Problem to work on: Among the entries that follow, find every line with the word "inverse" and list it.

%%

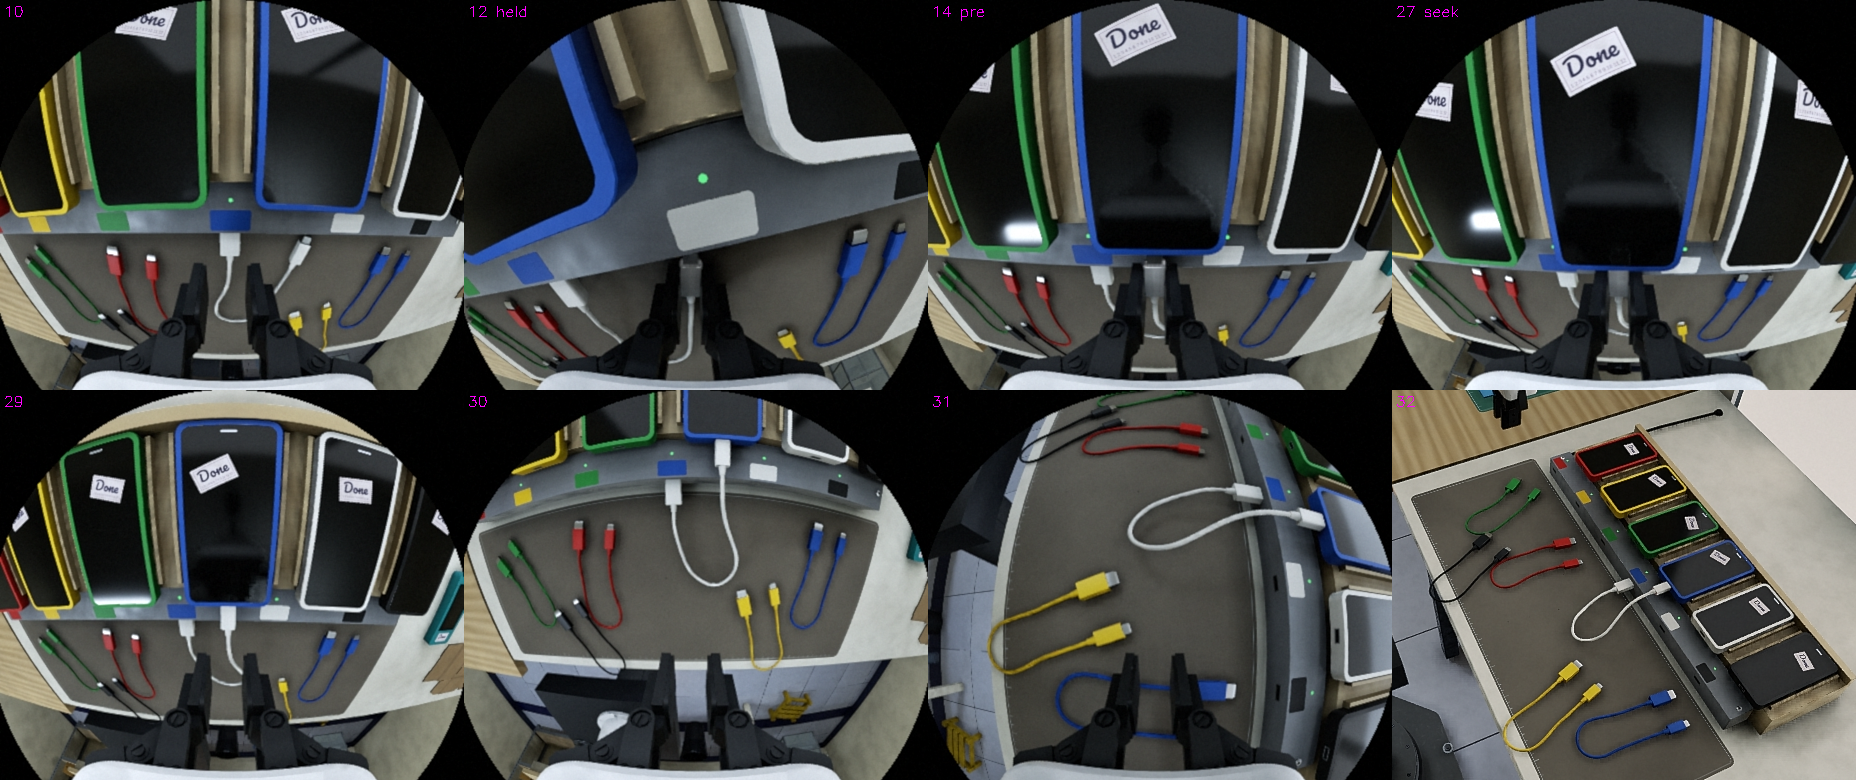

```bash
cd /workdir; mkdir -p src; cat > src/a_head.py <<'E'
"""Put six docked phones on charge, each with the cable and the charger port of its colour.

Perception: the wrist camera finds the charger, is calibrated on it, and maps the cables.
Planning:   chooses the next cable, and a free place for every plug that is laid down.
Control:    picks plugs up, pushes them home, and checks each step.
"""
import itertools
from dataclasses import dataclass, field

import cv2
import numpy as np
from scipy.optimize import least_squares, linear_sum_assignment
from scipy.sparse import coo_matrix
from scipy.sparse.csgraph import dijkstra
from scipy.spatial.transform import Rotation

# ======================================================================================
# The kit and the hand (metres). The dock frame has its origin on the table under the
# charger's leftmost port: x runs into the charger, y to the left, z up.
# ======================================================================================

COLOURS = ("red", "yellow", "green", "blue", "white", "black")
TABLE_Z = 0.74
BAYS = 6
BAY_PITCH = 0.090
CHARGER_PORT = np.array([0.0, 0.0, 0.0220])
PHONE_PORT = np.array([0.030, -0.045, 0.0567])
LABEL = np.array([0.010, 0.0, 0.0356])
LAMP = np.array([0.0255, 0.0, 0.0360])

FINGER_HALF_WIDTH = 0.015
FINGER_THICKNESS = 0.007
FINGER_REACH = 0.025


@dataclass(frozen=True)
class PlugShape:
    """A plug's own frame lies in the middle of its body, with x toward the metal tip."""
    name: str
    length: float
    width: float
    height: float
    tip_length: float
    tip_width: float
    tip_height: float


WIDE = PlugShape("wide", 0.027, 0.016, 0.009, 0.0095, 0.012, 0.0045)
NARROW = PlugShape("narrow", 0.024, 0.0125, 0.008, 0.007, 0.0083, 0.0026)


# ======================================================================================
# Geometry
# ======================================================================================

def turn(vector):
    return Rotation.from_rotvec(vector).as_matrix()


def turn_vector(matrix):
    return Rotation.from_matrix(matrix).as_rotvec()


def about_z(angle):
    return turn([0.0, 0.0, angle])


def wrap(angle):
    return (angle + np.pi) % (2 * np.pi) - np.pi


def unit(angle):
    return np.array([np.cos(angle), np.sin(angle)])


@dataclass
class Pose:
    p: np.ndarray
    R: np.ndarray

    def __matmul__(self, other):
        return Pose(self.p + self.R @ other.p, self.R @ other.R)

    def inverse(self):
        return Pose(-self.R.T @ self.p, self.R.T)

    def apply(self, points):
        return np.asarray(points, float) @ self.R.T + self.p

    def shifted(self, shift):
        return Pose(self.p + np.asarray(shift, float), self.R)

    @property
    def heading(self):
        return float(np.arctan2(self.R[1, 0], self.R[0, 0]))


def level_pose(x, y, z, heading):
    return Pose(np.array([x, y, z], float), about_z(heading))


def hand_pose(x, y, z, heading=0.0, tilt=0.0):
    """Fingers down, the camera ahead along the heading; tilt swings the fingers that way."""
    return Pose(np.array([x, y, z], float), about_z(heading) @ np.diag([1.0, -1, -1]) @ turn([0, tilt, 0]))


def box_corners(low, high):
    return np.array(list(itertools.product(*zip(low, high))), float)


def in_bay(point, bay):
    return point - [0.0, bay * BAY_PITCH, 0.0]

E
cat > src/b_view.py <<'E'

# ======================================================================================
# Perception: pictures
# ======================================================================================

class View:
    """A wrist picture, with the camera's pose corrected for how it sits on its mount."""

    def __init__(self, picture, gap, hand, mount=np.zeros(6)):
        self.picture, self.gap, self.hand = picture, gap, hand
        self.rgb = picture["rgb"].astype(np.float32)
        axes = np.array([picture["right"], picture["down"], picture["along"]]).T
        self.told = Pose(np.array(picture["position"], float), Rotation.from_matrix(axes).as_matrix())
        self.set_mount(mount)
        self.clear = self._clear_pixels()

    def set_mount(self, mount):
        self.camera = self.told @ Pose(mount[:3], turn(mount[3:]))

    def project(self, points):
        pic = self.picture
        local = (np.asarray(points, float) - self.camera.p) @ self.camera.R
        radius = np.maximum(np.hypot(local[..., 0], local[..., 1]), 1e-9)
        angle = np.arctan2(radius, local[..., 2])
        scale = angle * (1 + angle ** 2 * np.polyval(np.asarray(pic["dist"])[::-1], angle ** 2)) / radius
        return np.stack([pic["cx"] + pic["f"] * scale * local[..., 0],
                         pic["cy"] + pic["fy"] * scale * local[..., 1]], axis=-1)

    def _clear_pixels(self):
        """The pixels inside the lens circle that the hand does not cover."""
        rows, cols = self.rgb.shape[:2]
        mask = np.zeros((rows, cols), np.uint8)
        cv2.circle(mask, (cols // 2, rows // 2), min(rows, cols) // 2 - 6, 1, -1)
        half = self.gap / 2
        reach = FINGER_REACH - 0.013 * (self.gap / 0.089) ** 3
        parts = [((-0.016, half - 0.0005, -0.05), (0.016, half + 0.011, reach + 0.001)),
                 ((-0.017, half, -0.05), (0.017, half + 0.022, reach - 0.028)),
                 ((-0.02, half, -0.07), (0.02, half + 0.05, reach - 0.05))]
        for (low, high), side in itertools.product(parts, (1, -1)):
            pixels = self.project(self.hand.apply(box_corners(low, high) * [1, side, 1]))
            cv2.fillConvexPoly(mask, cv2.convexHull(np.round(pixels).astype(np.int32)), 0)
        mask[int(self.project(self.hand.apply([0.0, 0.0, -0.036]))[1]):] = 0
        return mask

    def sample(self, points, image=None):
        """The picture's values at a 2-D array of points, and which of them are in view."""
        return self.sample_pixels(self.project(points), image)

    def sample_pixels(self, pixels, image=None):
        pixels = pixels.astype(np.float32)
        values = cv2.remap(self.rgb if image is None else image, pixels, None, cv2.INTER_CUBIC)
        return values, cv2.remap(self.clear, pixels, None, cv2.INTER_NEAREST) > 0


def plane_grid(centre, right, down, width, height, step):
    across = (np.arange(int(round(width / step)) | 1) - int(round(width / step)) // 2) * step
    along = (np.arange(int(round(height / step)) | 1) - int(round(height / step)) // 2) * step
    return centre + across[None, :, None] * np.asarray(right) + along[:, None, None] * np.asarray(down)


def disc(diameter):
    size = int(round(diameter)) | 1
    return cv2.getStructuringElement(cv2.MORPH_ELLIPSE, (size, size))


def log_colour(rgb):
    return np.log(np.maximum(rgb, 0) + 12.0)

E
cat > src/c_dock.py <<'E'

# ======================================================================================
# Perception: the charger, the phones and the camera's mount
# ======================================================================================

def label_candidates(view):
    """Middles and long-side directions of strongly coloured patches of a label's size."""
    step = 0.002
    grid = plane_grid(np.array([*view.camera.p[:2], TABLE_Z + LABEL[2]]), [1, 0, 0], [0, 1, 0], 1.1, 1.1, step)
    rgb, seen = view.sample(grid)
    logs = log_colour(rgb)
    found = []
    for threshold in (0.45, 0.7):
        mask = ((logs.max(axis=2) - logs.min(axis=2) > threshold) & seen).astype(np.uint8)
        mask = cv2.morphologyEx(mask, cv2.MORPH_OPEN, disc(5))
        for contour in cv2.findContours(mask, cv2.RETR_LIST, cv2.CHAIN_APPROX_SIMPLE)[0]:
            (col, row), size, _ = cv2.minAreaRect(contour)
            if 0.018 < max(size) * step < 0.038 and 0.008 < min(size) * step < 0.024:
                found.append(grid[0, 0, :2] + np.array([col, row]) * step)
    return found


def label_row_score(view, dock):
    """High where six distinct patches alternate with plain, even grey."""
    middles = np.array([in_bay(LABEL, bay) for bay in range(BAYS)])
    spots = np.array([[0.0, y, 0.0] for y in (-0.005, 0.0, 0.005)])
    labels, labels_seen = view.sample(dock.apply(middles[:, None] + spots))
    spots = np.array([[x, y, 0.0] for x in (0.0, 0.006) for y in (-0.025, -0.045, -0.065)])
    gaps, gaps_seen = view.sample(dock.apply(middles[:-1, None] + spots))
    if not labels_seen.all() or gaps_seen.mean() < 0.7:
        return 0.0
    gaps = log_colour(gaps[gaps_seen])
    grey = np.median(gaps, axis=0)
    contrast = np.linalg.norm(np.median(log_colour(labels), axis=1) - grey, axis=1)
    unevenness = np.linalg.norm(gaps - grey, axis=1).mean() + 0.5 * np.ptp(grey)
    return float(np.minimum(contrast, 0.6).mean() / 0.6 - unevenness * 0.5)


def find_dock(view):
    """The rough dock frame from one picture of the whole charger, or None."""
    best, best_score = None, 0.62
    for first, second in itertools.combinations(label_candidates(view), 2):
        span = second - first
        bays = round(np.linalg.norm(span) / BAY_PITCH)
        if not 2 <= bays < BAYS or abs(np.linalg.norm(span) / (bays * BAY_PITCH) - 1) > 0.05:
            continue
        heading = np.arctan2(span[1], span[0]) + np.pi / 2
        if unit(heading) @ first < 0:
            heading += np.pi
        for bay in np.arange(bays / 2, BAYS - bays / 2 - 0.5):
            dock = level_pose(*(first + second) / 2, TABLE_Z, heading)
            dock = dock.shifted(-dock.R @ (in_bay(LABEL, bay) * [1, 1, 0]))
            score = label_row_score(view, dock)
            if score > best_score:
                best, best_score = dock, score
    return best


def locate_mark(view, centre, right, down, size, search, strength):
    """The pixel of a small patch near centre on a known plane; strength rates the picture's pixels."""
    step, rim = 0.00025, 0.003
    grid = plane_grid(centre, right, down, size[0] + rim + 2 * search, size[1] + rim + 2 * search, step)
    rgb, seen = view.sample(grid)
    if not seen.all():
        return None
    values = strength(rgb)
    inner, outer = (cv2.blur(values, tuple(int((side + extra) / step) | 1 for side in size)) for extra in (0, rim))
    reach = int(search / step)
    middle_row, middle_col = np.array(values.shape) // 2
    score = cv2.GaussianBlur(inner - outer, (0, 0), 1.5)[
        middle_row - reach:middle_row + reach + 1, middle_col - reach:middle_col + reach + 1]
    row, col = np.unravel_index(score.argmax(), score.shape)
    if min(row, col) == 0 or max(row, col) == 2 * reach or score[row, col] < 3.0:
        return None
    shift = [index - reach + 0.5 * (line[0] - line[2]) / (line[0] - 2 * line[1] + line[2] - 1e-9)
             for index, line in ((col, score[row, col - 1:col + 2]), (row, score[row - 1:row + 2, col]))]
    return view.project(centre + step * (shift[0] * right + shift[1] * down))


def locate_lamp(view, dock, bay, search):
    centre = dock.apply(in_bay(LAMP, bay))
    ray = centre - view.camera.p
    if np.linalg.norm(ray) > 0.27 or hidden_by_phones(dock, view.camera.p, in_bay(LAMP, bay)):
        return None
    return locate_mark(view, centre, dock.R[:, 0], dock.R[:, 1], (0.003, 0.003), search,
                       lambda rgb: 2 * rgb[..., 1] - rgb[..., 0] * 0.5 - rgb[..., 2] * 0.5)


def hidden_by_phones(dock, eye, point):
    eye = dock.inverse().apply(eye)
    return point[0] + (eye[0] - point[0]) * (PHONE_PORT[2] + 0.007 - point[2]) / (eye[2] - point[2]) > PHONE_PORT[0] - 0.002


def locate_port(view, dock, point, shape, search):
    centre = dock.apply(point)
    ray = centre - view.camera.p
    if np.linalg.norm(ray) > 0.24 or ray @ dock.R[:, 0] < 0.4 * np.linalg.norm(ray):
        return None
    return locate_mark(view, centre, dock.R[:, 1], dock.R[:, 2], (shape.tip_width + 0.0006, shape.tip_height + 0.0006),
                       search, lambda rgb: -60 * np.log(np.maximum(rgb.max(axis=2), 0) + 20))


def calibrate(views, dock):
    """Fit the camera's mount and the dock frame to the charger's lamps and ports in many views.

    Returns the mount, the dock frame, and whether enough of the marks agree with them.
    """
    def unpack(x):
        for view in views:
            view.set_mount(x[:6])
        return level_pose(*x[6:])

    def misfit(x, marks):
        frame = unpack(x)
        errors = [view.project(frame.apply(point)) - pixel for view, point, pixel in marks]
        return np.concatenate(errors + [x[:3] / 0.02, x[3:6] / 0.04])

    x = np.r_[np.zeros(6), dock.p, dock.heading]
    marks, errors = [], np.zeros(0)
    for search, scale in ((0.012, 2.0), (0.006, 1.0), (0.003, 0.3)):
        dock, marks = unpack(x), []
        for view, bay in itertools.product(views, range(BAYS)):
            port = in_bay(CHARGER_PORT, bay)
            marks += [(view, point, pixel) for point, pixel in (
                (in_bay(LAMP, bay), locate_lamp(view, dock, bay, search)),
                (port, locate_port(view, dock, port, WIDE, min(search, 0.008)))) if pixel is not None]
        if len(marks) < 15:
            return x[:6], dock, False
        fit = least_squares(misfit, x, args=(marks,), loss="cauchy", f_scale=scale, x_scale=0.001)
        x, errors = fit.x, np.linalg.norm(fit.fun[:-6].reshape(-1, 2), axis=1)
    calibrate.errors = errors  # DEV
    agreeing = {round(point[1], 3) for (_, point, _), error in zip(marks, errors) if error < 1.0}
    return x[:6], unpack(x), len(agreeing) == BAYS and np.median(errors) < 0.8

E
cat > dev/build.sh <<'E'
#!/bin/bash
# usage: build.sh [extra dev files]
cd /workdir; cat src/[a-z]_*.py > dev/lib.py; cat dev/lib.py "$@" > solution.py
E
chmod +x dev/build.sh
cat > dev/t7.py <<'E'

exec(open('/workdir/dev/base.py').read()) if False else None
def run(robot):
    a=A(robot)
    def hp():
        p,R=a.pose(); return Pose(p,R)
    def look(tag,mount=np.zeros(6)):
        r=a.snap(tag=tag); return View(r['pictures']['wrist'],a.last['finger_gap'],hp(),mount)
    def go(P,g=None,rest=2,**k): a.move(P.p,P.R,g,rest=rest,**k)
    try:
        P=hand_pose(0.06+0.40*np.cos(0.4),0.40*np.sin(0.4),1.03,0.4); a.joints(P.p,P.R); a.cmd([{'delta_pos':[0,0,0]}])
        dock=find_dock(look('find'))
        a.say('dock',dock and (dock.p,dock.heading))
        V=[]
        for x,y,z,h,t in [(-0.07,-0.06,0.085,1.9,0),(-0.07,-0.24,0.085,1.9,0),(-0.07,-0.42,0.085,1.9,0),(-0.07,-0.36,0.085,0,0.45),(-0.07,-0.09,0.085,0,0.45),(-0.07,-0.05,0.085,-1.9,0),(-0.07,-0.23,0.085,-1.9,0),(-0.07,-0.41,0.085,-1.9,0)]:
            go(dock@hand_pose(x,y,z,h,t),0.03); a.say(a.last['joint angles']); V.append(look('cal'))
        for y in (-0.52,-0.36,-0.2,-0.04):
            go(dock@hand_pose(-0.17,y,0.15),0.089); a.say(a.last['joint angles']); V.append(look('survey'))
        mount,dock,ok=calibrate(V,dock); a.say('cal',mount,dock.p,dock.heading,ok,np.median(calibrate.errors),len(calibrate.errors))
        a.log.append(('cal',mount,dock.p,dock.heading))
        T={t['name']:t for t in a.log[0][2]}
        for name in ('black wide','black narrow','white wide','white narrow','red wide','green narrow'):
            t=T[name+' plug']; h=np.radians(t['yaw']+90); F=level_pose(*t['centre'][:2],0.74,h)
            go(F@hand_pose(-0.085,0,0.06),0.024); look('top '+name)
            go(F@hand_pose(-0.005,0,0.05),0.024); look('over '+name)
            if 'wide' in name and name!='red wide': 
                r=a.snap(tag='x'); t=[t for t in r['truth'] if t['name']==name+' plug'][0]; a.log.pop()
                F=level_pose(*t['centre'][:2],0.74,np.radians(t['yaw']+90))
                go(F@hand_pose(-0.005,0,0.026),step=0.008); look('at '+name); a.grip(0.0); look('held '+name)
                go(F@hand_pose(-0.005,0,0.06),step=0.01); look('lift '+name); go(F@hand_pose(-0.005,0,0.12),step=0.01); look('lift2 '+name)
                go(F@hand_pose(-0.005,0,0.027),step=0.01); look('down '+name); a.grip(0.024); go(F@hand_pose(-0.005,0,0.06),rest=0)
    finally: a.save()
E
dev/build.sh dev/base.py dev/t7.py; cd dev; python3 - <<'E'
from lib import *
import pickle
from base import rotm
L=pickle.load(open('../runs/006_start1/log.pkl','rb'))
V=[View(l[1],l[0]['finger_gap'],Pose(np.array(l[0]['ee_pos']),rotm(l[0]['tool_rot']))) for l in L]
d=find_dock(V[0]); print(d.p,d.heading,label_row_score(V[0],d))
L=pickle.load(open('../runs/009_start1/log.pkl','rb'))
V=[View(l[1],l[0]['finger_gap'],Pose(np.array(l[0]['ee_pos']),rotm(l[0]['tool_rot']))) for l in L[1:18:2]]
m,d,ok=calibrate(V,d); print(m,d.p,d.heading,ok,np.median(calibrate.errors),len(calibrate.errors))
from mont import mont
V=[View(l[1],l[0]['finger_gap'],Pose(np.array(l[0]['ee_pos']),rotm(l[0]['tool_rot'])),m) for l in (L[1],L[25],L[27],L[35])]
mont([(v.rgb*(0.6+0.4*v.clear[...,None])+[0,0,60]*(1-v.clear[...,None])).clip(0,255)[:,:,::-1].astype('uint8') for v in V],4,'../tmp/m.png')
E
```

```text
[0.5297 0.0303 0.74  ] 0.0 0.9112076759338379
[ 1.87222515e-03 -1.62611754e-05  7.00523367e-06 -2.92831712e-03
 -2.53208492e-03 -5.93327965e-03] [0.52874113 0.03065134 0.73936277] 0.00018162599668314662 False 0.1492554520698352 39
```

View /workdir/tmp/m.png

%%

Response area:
    def inverse(self):
    eye = dock.inverse().apply(eye)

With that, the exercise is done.